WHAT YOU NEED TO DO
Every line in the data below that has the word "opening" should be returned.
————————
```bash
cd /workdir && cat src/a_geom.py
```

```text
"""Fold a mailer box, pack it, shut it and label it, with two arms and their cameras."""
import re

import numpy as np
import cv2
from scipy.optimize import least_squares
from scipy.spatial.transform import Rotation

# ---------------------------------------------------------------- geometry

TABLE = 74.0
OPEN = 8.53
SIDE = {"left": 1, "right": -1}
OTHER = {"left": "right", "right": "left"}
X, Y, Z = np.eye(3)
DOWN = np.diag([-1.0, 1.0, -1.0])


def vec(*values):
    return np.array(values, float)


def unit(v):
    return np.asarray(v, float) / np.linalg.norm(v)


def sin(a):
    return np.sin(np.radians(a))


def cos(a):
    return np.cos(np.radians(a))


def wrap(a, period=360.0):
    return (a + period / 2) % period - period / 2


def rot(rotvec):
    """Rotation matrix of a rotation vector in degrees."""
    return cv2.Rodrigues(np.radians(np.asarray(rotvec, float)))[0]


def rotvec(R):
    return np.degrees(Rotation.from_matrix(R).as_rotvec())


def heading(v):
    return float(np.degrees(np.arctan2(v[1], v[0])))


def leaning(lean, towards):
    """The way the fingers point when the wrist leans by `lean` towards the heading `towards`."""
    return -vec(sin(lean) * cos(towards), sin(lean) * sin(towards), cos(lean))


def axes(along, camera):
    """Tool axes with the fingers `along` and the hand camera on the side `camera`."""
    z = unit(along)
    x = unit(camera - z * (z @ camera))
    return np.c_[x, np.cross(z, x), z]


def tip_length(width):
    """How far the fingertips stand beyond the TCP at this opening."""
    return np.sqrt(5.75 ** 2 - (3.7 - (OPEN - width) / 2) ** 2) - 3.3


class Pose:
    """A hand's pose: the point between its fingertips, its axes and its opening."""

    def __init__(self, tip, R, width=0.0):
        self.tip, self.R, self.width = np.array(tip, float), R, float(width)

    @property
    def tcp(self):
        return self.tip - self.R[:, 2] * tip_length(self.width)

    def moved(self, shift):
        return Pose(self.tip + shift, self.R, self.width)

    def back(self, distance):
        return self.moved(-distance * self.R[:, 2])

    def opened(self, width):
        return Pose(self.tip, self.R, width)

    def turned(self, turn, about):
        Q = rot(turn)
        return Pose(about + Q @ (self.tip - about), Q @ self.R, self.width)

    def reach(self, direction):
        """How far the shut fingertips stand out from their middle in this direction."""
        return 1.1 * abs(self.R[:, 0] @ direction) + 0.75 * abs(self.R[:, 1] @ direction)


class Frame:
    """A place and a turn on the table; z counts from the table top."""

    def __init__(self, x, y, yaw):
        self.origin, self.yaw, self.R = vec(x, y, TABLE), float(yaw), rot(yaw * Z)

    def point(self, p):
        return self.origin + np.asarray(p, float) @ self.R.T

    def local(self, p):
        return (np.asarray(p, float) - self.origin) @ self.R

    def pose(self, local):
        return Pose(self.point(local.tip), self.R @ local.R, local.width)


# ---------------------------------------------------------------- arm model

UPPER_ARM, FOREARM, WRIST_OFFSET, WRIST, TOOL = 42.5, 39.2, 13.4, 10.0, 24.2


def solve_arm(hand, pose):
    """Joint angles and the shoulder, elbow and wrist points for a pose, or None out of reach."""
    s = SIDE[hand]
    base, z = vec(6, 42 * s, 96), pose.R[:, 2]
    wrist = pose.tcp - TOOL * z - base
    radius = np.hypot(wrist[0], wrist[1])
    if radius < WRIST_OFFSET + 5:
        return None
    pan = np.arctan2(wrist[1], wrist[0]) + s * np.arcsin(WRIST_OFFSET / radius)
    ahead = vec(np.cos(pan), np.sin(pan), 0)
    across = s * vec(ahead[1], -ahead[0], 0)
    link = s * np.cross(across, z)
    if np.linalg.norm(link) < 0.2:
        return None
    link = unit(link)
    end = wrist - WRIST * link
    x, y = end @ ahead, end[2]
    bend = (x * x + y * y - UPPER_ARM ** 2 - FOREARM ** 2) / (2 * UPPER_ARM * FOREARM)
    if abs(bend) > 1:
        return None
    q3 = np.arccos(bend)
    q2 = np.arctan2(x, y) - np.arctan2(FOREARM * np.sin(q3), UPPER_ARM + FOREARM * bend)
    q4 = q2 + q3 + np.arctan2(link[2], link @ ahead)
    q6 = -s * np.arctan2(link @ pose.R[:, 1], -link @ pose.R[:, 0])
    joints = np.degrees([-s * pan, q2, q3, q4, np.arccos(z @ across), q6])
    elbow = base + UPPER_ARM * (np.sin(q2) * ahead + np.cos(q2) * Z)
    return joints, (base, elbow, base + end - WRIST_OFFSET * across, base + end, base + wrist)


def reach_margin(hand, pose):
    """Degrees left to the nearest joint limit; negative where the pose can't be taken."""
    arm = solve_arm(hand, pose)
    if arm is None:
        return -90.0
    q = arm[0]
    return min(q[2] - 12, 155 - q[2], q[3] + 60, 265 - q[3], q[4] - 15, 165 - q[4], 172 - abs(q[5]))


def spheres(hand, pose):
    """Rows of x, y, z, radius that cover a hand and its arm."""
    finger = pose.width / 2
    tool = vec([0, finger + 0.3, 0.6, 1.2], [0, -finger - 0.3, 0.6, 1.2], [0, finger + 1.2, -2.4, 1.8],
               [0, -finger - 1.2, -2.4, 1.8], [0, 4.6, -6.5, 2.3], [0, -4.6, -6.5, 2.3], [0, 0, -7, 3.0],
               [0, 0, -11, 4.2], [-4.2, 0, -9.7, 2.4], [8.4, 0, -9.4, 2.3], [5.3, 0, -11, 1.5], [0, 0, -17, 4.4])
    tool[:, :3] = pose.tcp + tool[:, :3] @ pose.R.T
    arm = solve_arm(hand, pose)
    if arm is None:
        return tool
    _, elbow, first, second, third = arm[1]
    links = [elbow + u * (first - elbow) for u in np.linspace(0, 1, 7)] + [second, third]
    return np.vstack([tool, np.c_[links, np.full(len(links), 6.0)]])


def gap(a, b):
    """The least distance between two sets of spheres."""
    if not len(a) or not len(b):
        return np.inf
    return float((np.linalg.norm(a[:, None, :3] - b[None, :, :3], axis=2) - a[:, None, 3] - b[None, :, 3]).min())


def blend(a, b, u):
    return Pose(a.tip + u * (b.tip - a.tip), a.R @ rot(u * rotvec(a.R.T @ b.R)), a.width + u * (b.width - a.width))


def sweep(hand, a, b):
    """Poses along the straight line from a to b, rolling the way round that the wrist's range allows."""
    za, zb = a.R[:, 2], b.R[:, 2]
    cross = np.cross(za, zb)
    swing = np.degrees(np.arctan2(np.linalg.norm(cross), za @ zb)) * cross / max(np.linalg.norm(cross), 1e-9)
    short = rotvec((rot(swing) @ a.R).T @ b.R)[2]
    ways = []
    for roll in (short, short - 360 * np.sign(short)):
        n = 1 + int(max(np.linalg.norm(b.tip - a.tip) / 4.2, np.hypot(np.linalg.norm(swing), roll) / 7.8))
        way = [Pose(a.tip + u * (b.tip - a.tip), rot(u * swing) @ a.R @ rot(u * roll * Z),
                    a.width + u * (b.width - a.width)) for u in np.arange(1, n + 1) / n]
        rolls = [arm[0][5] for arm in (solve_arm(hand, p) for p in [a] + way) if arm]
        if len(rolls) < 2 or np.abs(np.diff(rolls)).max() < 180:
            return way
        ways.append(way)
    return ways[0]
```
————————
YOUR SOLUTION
    """How far the fingertips stand beyond the TCP at this opening."""
    """A hand's pose: the point between its fingertips, its axes and its opening."""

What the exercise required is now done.